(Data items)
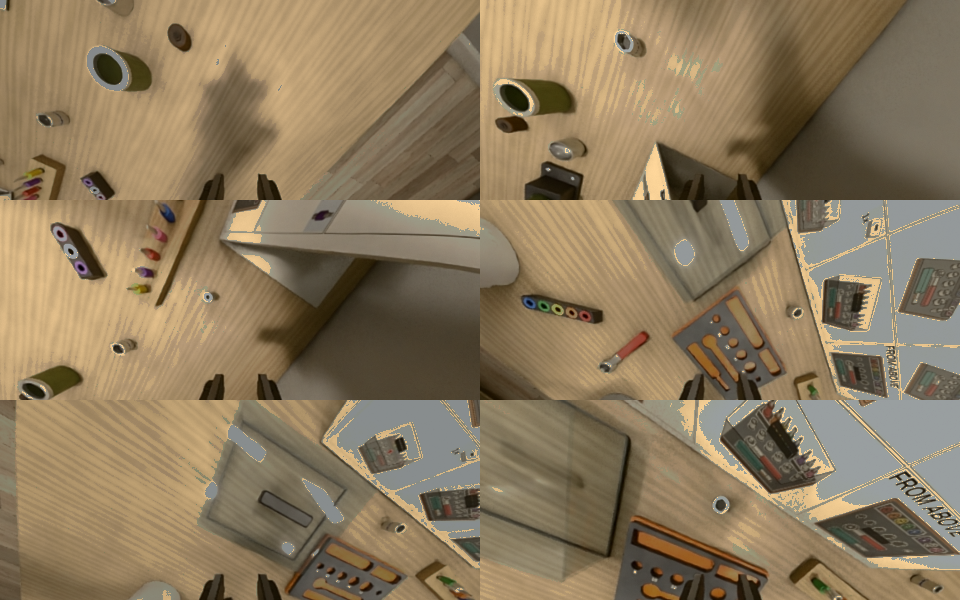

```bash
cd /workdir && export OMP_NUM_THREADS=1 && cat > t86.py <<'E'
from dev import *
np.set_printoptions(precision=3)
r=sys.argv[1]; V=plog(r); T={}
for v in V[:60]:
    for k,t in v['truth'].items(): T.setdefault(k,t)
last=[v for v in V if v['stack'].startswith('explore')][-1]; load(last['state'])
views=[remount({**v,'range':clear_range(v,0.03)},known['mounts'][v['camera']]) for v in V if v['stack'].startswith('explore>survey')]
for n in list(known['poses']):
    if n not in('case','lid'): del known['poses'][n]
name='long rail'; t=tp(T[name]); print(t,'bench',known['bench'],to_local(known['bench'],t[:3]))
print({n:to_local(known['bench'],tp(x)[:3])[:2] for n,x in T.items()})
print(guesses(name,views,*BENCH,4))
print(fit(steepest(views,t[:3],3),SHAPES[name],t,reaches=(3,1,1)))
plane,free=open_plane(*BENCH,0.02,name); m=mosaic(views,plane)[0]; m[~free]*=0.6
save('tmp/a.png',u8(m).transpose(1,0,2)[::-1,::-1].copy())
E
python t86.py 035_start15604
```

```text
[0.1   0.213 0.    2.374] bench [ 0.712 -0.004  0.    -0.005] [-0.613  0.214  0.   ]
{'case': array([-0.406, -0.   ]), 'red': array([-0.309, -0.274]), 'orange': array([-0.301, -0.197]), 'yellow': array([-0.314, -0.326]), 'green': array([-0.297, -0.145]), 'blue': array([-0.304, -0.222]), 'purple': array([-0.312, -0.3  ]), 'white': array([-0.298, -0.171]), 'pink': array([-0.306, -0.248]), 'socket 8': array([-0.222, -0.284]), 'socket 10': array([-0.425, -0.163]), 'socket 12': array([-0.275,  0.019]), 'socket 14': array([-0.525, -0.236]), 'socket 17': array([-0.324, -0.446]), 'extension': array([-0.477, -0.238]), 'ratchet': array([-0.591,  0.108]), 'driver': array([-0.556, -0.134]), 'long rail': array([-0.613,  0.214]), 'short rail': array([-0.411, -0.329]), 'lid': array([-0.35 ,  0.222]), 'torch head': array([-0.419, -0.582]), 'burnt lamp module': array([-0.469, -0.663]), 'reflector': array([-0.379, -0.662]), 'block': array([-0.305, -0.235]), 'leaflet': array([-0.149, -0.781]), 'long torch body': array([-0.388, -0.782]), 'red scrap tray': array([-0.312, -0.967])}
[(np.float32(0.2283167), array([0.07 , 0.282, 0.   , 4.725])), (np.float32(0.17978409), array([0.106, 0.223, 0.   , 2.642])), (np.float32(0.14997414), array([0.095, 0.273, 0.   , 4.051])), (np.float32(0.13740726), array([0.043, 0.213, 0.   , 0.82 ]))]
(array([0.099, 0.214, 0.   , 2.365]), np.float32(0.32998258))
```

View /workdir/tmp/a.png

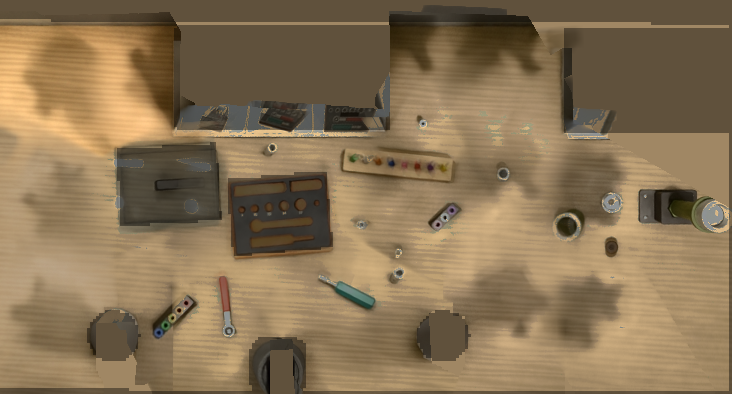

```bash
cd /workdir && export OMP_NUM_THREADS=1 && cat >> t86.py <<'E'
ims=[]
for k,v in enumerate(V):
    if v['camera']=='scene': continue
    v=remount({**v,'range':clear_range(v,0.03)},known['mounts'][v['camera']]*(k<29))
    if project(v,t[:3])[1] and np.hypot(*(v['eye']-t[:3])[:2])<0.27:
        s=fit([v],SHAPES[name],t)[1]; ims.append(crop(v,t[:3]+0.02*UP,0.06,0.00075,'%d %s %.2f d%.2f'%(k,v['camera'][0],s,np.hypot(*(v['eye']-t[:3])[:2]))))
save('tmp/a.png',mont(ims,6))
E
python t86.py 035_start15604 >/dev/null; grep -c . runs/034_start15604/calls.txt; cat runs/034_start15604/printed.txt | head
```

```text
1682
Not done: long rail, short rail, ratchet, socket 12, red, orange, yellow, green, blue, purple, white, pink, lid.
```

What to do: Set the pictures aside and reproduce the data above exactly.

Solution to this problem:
```bash
cd /workdir && export OMP_NUM_THREADS=1 && cat > t86.py <<'E'
from dev import *
np.set_printoptions(precision=3)
r=sys.argv[1]; V=plog(r); T={}
for v in V[:60]:
    for k,t in v['truth'].items(): T.setdefault(k,t)
last=[v for v in V if v['stack'].startswith('explore')][-1]; load(last['state'])
views=[remount({**v,'range':clear_range(v,0.03)},known['mounts'][v['camera']]) for v in V if v['stack'].startswith('explore>survey')]
for n in list(known['poses']):
    if n not in('case','lid'): del known['poses'][n]
name='long rail'; t=tp(T[name]); print(t,'bench',known['bench'],to_local(known['bench'],t[:3]))
print({n:to_local(known['bench'],tp(x)[:3])[:2] for n,x in T.items()})
print(guesses(name,views,*BENCH,4))
print(fit(steepest(views,t[:3],3),SHAPES[name],t,reaches=(3,1,1)))
plane,free=open_plane(*BENCH,0.02,name); m=mosaic(views,plane)[0]; m[~free]*=0.6
save('tmp/a.png',u8(m).transpose(1,0,2)[::-1,::-1].copy())
E
python t86.py 035_start15604
```

```text
[0.1   0.213 0.    2.374] bench [ 0.712 -0.004  0.    -0.005] [-0.613  0.214  0.   ]
{'case': array([-0.406, -0.   ]), 'red': array([-0.309, -0.274]), 'orange': array([-0.301, -0.197]), 'yellow': array([-0.314, -0.326]), 'green': array([-0.297, -0.145]), 'blue': array([-0.304, -0.222]), 'purple': array([-0.312, -0.3  ]), 'white': array([-0.298, -0.171]), 'pink': array([-0.306, -0.248]), 'socket 8': array([-0.222, -0.284]), 'socket 10': array([-0.425, -0.163]), 'socket 12': array([-0.275,  0.019]), 'socket 14': array([-0.525, -0.236]), 'socket 17': array([-0.324, -0.446]), 'extension': array([-0.477, -0.238]), 'ratchet': array([-0.591,  0.108]), 'driver': array([-0.556, -0.134]), 'long rail': array([-0.613,  0.214]), 'short rail': array([-0.411, -0.329]), 'lid': array([-0.35 ,  0.222]), 'torch head': array([-0.419, -0.582]), 'burnt lamp module': array([-0.469, -0.663]), 'reflector': array([-0.379, -0.662]), 'block': array([-0.305, -0.235]), 'leaflet': array([-0.149, -0.781]), 'long torch body': array([-0.388, -0.782]), 'red scrap tray': array([-0.312, -0.967])}
[(np.float32(0.2283167), array([0.07 , 0.282, 0.   , 4.725])), (np.float32(0.17978409), array([0.106, 0.223, 0.   , 2.642])), (np.float32(0.14997414), array([0.095, 0.273, 0.   , 4.051])), (np.float32(0.13740726), array([0.043, 0.213, 0.   , 0.82 ]))]
(array([0.099, 0.214, 0.   , 2.365]), np.float32(0.32998258))
```

View /workdir/tmp/a.png


```bash
cd /workdir && export OMP_NUM_THREADS=1 && cat >> t86.py <<'E'
ims=[]
for k,v in enumerate(V):
    if v['camera']=='scene': continue
    v=remount({**v,'range':clear_range(v,0.03)},known['mounts'][v['camera']]*(k<29))
    if project(v,t[:3])[1] and np.hypot(*(v['eye']-t[:3])[:2])<0.27:
        s=fit([v],SHAPES[name],t)[1]; ims.append(crop(v,t[:3]+0.02*UP,0.06,0.00075,'%d %s %.2f d%.2f'%(k,v['camera'][0],s,np.hypot(*(v['eye']-t[:3])[:2]))))
save('tmp/a.png',mont(ims,6))
E
python t86.py 035_start15604 >/dev/null; grep -c . runs/034_start15604/calls.txt; cat runs/034_start15604/printed.txt | head
```

```text
1682
Not done: long rail, short rail, ratchet, socket 12, red, orange, yellow, green, blue, purple, white, pink, lid.
```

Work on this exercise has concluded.